Our painful life lessons are the raw material for our future wisdom. I don’t know about you, but the scar tissue on my heart has taught me more about life than having the accolades and awards. And, so many of these lessons have required me to deconstruct who I thought I was. Seeing more than 5,000 people go through MEA, I’ve come to realize that it’s less of a deconstruction project and more of an evolution…at least when one is properly guided through this midlife obstacle course. 

The fundamental task of adolescence is the formation of an identity. It’s not without its pain and suffering, but this teenage crucible is what forges the young adult. I now believe that the fundamental task of middlescence (midlife) is the deconstruction (or better yet, the evolution) of that identity primarily as our primary operating system moves from our ego to the soul. Looking back at 2008 when my life was falling apart, I’ve come to realize in hindsight that it was mostly my ego that was falling apart.

Author Jett Psaris writes, “Rather than an opponent of the soul on the battlefield of life, the ego has been a reflection all along of the more spontaneous, authentic possibility of who we can be when we are soul-centered; in fact, the ego is the soul in a primitive, undeveloped state…”

The ego and the soul, she says, “share the same existence, just as coal and diamonds are both pure carbon. But coal must go through a tremendous transformation, during which time it is subjected to high temperatures and incredible pressure, before its atomic structure is reordered into the pattern of the crystal that we know as a diamond.”

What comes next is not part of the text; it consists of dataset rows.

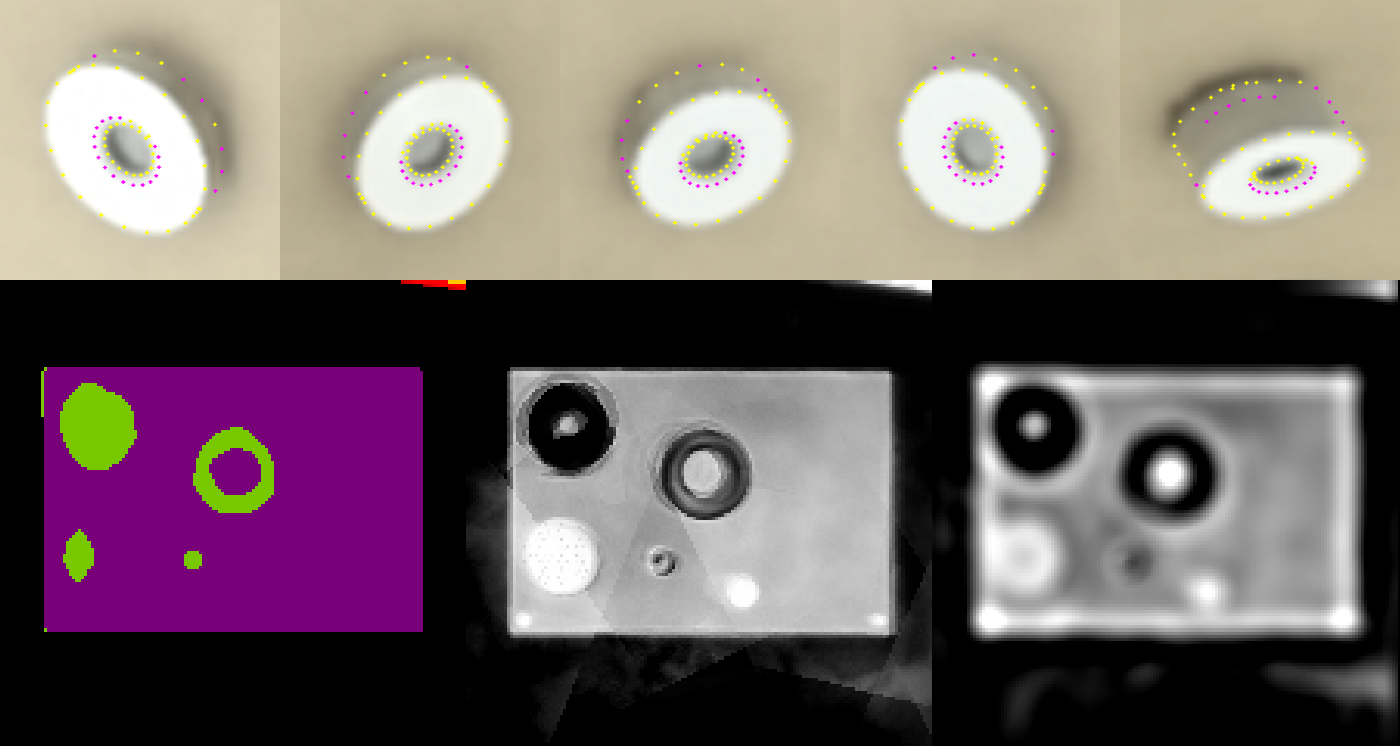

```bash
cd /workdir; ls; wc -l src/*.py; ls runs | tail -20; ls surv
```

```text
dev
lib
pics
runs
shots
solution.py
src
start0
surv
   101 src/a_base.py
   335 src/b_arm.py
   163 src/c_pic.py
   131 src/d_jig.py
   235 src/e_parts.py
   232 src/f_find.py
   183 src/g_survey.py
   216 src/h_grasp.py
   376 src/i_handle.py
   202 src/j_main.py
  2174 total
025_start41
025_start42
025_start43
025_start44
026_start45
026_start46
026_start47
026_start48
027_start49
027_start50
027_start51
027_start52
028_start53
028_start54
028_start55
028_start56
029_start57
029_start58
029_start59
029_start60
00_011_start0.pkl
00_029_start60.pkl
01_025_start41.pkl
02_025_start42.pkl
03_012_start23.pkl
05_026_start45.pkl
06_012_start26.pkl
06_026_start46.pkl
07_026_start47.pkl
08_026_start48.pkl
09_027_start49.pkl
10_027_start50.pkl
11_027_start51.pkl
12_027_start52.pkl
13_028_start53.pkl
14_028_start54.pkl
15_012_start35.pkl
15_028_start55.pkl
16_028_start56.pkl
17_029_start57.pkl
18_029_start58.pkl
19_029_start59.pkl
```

She goes on to liken this process to how the tremendous stress placed on our egos, facilitated by our midlife experiences, transforms it into something new and brilliant: the soul…And so that midlife shift in our operating system “depends on our ability to allow the soul to evolve beyond the ego structure encasing it.” A snake molts when it needs to grow. A human sheds it ego when it needs to grow in midlife.

And, after this metamorphosis is complete, we are so much wiser (and lighter) for it. Trust me on that. I know you may be going through a lot of pain right now, but you will be so much wiser as a result. Wisdom is the residue of pain.